Maven plugins can execute in their default phase or in any phase of your choosing.  Lifecycle phase selection affects if and when the plugin runs.  You have to decide which mvn command you wish to run the plugin in and which types of failures obviate the need for that plugin.

Code Quality

Teams can use Maven to generate code quality metrics with a variety of plugins. These plugins can be used to fail the build based on minimum quality values.  Failed metrics execution aborts the process at whatever lifecycle phase they run in.  Most code quality Maven plugins have default phases but teams may wish to move them based on how they value different phases. Code quality tools can be run early prior to completing major operations or they can be run late so that some of the standard operations complete/fail prior to getting into code quality analysis.

Static Analysis Phase Selection

Static analysis tools include Checkstyle and PMD.  They can run prior to or after compilation. Some static analysis tools, like Findbugs, run against the compiled binaries. Those should be run after the compilation phase.

When should source code static analysis be run? It is really up to the team based on the priority order for failing a build.

• It can be run prior to compilation, possibly in the Validate phase.  This lets a build skip a long compilation cycle when the code doesn't meet a minimum bar.  
• It can be run after compilation, possibly in the Process Classes phase. This lets the analyzer only run against code that is known syntactically correct because the code is known to compile

Code Coverage Phase Selection

Code coverage tools work by instrumenting the source code or binaries prior to test execution. This means you wish to put the code coverage plugin last after other quality plugins, especially if you have generated code, JAXB, GWT or some other. 
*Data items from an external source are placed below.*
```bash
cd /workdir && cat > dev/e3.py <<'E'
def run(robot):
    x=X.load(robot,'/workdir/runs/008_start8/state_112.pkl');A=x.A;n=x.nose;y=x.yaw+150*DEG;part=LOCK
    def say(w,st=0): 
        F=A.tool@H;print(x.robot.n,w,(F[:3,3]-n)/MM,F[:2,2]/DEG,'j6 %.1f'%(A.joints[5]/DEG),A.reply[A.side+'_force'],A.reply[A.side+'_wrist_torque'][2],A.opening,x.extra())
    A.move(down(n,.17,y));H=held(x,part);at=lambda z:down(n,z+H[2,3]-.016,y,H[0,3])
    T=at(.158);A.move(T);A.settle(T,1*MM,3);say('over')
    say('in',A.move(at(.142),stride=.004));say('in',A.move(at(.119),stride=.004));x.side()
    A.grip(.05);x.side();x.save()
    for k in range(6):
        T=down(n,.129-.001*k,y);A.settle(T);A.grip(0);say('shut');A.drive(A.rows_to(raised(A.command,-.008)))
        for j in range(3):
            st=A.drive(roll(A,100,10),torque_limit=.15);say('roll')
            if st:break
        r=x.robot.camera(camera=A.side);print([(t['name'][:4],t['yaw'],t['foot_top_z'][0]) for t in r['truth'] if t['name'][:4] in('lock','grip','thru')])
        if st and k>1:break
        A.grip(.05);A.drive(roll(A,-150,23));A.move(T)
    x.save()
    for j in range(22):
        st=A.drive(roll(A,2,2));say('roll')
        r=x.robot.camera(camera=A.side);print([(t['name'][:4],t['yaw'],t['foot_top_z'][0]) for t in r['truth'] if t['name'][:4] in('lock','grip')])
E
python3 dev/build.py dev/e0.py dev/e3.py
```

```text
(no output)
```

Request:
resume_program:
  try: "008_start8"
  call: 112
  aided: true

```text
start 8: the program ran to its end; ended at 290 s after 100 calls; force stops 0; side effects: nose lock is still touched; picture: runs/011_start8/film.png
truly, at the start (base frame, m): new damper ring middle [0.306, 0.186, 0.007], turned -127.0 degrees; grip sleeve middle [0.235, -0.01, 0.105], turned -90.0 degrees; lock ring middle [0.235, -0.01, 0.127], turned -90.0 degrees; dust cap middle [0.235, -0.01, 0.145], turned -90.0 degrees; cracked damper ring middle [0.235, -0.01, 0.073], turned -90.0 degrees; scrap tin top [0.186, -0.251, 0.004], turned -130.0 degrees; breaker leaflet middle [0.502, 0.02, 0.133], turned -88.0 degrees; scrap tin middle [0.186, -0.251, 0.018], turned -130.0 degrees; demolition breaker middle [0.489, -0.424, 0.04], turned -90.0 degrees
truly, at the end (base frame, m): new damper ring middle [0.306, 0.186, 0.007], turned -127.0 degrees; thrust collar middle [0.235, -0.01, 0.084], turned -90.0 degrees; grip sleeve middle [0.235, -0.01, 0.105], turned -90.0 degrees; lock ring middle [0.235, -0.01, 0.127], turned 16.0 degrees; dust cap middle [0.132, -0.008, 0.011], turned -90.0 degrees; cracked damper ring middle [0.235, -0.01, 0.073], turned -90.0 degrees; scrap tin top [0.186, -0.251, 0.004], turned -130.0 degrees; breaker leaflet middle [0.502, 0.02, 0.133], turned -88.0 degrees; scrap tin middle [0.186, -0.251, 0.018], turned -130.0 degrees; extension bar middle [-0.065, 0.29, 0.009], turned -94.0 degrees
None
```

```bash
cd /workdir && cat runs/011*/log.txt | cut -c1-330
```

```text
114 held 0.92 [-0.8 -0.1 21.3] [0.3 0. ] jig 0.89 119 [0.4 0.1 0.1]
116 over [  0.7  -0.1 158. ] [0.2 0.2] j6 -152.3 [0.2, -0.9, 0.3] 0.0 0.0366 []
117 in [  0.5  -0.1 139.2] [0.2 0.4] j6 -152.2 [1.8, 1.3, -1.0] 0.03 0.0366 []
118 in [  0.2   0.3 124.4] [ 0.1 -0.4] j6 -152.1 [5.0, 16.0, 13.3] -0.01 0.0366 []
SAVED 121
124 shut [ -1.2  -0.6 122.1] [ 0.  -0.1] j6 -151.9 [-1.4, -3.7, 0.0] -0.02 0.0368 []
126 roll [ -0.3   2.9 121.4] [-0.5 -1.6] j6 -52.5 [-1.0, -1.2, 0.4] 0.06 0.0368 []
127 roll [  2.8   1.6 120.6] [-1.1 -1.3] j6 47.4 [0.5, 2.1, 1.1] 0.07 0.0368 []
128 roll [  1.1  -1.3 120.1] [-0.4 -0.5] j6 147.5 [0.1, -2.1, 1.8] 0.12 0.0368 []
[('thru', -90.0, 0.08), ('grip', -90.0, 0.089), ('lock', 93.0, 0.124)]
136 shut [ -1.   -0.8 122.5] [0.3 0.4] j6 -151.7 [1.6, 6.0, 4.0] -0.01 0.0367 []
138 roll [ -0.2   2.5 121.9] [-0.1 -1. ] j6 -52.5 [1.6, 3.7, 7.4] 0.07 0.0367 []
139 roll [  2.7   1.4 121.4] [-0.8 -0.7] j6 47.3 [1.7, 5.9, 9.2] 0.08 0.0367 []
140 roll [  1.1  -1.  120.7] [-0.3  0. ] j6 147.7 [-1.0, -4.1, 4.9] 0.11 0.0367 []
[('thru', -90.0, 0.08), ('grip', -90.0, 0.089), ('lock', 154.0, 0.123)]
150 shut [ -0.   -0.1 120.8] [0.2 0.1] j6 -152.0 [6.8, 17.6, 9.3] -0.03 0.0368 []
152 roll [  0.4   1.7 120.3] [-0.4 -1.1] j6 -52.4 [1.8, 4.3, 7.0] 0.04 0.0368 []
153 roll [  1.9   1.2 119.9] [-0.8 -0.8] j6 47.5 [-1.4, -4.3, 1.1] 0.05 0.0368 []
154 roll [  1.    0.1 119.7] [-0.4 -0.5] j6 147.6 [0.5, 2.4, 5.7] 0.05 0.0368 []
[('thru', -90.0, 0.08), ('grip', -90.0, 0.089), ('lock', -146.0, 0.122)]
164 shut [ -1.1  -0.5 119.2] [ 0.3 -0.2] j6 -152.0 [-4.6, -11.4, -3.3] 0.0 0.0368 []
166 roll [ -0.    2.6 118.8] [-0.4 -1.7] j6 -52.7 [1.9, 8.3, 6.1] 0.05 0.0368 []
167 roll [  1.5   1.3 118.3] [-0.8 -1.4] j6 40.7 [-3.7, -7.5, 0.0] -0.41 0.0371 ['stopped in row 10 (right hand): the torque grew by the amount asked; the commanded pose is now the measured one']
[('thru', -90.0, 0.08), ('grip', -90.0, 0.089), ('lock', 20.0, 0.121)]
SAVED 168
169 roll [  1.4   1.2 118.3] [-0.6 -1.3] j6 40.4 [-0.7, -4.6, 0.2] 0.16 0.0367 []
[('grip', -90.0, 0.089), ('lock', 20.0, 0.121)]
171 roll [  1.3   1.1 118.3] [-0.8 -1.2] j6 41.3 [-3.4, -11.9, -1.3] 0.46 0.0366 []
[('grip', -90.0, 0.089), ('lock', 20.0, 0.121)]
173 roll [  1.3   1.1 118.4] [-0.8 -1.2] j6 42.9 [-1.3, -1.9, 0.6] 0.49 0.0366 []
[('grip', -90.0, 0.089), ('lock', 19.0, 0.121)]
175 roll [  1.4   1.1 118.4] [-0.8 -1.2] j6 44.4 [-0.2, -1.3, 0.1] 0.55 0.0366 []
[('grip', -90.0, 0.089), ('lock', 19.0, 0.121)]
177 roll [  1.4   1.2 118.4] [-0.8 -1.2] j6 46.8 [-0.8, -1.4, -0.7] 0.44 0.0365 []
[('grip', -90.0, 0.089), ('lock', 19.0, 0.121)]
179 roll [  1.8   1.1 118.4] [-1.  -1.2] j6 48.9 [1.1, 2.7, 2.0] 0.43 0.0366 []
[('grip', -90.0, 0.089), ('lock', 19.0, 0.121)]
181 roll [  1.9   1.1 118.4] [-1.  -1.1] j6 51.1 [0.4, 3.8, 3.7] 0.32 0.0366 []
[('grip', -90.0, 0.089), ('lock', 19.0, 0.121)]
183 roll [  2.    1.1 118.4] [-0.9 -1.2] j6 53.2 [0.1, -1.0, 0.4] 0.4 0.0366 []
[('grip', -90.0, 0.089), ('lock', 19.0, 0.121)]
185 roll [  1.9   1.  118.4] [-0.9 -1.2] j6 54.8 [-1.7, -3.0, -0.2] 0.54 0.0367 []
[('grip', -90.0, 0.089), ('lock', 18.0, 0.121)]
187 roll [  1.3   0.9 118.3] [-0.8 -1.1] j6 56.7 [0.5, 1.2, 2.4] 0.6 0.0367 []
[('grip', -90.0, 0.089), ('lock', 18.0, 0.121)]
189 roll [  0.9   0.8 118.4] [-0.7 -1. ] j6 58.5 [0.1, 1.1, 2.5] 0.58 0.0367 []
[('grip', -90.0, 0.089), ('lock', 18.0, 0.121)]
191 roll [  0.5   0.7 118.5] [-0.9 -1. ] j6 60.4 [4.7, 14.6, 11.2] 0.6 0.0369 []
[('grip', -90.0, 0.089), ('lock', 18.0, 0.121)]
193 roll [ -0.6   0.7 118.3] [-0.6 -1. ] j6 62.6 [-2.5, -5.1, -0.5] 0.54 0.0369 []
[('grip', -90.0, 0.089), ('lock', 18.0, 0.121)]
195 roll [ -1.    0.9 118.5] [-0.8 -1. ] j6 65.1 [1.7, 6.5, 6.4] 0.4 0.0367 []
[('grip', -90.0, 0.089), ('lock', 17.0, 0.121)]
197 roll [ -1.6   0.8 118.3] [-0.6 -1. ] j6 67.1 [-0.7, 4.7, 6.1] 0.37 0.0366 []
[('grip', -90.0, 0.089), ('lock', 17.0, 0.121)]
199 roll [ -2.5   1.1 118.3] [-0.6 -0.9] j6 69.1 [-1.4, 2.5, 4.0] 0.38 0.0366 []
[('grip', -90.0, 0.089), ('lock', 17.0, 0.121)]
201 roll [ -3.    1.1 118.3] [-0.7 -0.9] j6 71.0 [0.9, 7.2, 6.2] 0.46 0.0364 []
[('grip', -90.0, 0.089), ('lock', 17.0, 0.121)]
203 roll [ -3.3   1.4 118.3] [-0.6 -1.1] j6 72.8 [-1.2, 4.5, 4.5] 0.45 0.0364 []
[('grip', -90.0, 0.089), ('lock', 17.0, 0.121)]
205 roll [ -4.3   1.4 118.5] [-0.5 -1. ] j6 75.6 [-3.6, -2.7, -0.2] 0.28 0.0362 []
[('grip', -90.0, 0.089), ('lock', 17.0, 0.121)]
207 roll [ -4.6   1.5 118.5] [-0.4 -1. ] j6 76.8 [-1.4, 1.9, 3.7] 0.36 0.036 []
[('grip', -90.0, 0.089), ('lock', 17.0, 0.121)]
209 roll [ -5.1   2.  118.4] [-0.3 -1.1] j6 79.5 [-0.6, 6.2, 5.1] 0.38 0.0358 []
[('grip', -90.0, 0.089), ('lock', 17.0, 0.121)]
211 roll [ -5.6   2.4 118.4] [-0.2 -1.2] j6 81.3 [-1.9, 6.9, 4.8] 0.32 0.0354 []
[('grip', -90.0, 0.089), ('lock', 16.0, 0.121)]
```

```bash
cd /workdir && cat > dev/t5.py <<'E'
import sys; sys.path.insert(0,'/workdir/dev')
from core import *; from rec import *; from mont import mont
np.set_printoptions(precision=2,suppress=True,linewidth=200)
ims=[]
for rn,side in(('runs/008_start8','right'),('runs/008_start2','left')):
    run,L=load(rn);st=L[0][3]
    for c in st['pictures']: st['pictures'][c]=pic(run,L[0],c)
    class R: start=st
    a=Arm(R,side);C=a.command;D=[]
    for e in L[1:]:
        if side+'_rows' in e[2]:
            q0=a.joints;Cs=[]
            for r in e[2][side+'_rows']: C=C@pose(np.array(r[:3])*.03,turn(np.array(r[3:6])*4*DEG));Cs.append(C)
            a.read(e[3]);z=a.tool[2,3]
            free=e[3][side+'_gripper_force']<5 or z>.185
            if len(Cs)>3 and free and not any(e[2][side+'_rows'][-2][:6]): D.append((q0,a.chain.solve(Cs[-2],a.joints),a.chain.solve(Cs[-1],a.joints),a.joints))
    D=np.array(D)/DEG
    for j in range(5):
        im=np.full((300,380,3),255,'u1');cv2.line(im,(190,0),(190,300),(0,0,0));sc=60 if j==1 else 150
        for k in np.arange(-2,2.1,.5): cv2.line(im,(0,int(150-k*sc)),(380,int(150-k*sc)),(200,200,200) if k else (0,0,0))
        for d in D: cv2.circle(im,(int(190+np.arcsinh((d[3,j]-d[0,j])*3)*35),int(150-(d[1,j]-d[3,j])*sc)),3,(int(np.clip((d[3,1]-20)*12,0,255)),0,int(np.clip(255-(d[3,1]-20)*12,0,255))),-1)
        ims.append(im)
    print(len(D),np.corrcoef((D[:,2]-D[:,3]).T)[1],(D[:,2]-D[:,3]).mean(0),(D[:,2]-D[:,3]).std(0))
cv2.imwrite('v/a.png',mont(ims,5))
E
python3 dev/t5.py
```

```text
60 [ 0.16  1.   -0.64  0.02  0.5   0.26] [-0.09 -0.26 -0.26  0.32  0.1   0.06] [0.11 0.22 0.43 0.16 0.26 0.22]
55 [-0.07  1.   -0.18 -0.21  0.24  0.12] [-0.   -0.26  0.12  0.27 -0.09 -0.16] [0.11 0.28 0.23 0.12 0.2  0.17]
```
Selecting a code coverage maven phase can take some thought.

• Some teams just bind it to the Test phase. This has the advantage of only running the tests once.  It has the disadvantage of subtly changing the code under tests as the code coverage instrumentation makes minor changes to the test binaries.
• Some teams bind it to the Verify phase.  This has the advantages of failing the build prior to code coverage generation.  It also has the advantage of executing the unit tests without any binary changes. Code coverage in the Verify phase has the downside of requiring the tests to be run twice, once for the test phase and once for the post-test phase.

Generating Reports in the Site Targets

Metrics are usually generated in the Build lifecycle.  They are usually aggregated into web page reports as part of  mvn site web sitegeneration cycle.  It is almost mandatory that maven metrics reports require two different executions. This means metrics are generated in one pass and then formatted for viewing in another pass:

• mvn clean install
• mvn site  

Profiles

Maven profiles let you change the plugins executed based on a profile name.  You can use the default profile for normal developer builds and use some custom profile to execute different plugins.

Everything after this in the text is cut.